New York Mets' Pete Alonso is greeted in the dugout...

New York Mets' Pete Alonso is greeted in the dugout after his solo home run against the Tampa Bay Rays during the fourth inning of an MLB baseball game at Citi Field on Thursday, May 18, 2023. Credit: Kathleen Malone-Van Dyke

Before this week’s series with the MLB-leading Rays, the Mets went 4-9 against some of the dregs of baseball. That led some to wonder if the Mets were going to end up as one of the surprise dregs of baseball. 

But these Mets could just end up being a group that doesn’t do things the easy way. Win a series against Detroit, Colorado, Cincinnati or Washington? The Mets failed at doing that. 

Win a series against the Rays? That the Mets could do. 

Slumping Tommy Pham beat out a dribbler to third for a go-ahead single in the sixth inning and the Mets went on to a 3-2 victory before 29,946 on Thursday afternoon at Citi Field. 
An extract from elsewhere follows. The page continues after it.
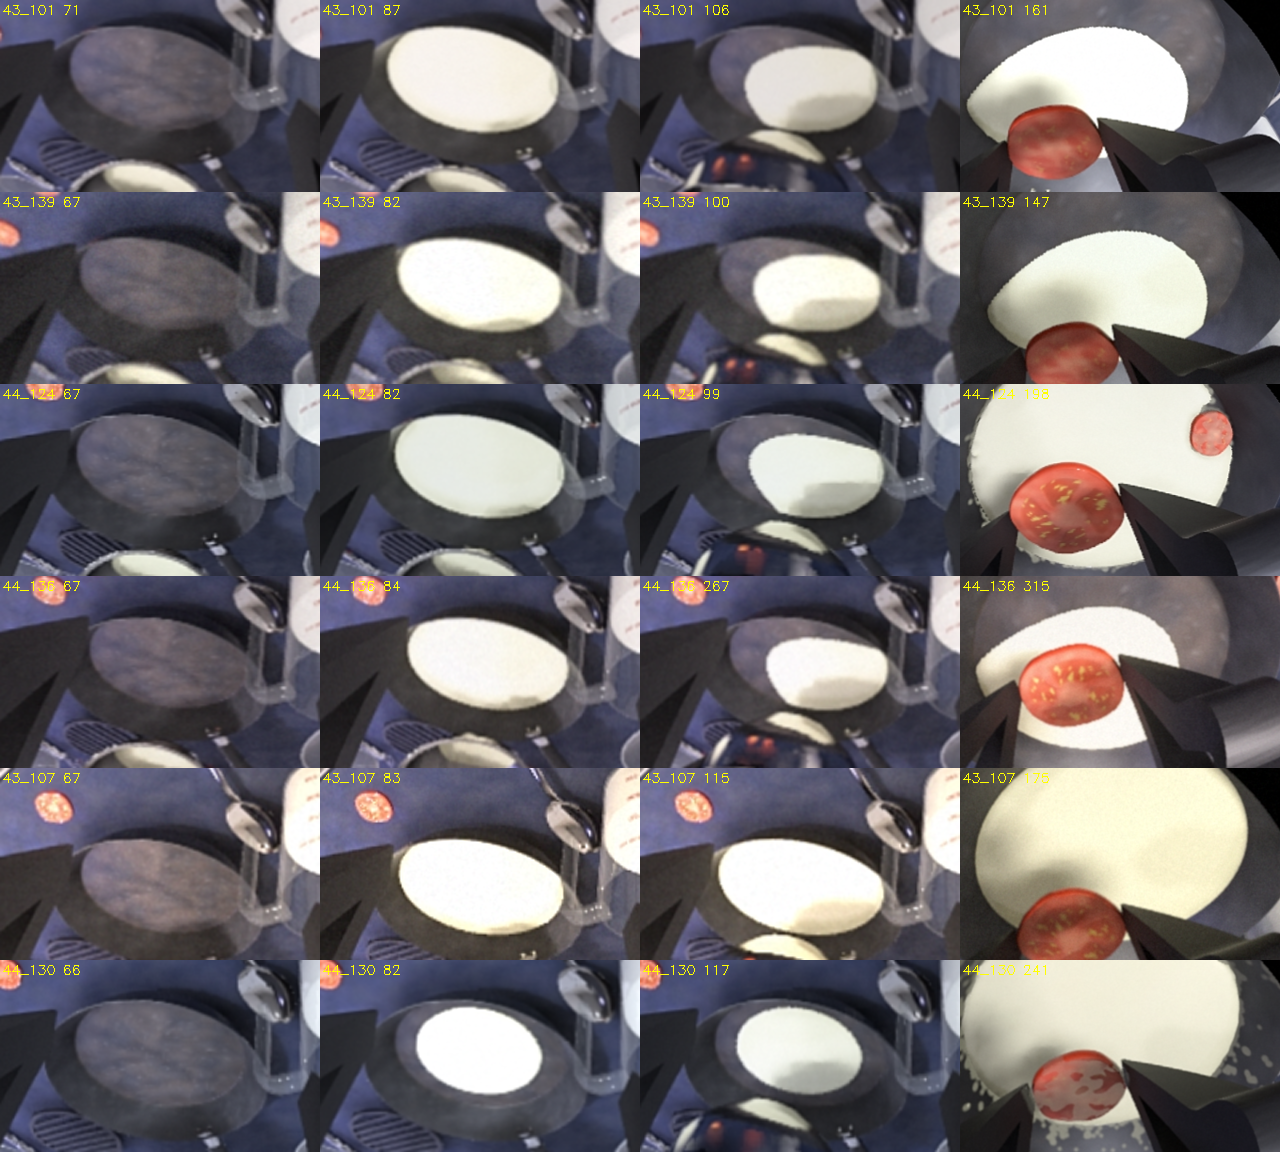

A day after they used three late-inning home runs for a rousing comeback victory, the Mets (22-23) won in more conventional fashion to take two of three from the Rays (32-13). 

It was the Mets’ first series win since they took two of three from the Dodgers in Los Angeles a month ago. 

“For us just to be able to scratch out two out of three against them is big for us,” said David Robertson, who overcame a one-out double in the ninth to convert his eighth save. “We needed one of those for our confidence. We’ve been battling hard. We just haven’t been able to get the big hits when we needed them or get the big outs when we needed to. For us to turn around today and play a nice, tight game with a team that’s really good and to be able to pull it out, big win for us.” 

 

With the score tied at 2 in the sixth, Jeff McNeil led off with a single against reliever Zack Littell (0-1) and moved to third one out later on a single by Brett Baty.  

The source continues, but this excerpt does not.